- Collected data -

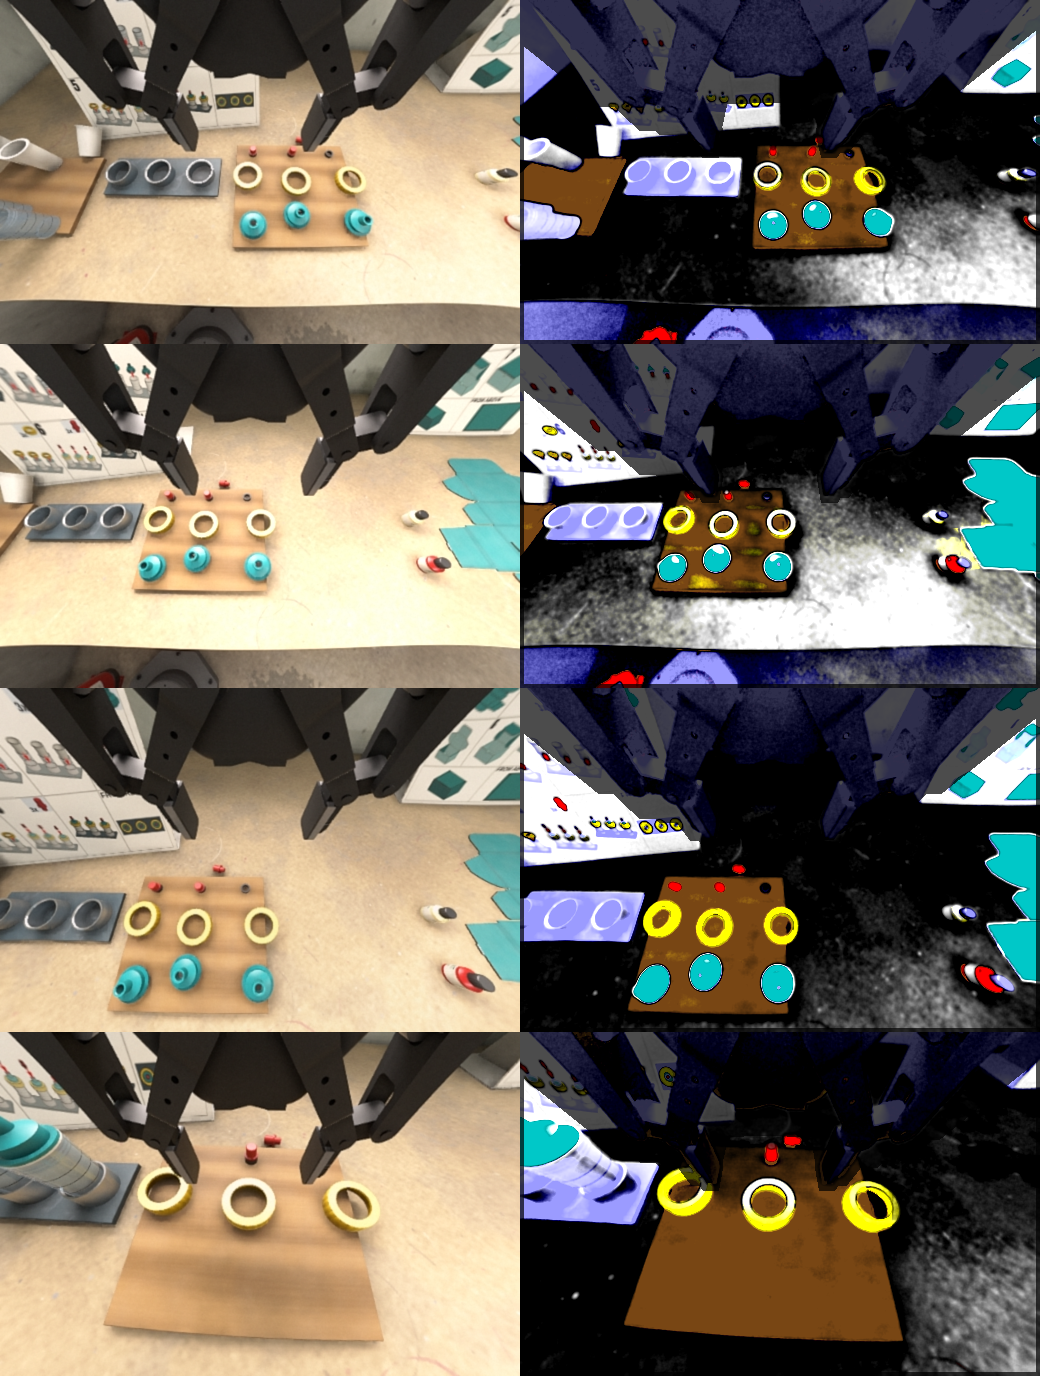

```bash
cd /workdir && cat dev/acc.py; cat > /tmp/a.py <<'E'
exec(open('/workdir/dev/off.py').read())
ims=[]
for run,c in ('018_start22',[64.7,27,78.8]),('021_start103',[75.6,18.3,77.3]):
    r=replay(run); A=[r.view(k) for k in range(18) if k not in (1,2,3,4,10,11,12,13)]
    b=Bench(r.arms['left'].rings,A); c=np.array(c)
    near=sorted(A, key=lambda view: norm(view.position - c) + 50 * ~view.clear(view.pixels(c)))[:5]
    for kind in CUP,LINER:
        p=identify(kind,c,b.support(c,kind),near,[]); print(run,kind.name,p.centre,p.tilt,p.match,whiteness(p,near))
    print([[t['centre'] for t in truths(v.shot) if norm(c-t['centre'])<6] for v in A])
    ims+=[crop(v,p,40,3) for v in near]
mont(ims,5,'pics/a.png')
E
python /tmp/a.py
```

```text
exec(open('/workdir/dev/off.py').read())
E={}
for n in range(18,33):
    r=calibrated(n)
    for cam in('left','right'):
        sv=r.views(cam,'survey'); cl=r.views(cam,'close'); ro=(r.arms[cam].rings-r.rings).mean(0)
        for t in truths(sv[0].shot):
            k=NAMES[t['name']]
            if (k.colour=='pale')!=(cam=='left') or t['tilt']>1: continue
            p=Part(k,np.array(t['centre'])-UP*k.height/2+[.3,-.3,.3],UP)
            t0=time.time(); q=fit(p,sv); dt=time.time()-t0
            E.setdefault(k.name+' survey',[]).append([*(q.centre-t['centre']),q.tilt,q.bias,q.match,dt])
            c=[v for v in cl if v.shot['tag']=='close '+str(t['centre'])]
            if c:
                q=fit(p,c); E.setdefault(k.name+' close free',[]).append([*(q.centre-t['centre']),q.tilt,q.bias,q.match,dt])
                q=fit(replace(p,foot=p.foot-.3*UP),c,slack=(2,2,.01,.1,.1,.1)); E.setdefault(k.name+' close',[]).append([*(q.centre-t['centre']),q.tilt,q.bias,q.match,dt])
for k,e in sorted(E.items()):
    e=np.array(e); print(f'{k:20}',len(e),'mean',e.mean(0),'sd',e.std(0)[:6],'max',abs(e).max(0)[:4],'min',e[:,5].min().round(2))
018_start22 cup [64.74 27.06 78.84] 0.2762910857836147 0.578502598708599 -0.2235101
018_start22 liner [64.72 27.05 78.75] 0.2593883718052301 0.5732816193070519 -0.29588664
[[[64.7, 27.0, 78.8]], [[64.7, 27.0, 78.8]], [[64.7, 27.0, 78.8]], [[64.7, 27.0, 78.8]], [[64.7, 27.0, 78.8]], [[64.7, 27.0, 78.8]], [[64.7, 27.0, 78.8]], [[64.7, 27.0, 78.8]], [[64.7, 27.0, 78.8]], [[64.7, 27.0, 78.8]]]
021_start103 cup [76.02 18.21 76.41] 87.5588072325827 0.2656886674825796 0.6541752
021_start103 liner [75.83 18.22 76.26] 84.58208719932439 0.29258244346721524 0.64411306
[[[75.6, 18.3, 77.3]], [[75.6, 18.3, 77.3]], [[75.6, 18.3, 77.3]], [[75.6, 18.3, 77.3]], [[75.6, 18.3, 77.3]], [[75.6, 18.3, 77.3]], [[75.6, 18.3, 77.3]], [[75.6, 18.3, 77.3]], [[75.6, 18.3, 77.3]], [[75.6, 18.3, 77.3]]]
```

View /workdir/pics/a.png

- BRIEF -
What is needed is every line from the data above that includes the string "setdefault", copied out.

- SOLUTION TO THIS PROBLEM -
            E.setdefault(k.name+' survey',[]).append([*(q.centre-t['centre']),q.tilt,q.bias,q.match,dt])
                q=fit(p,c); E.setdefault(k.name+' close free',[]).append([*(q.centre-t['centre']),q.tilt,q.bias,q.match,dt])
                q=fit(replace(p,foot=p.foot-.3*UP),c,slack=(2,2,.01,.1,.1,.1)); E.setdefault(k.name+' close',[]).append([*(q.centre-t['centre']),q.tilt,q.bias,q.match,dt])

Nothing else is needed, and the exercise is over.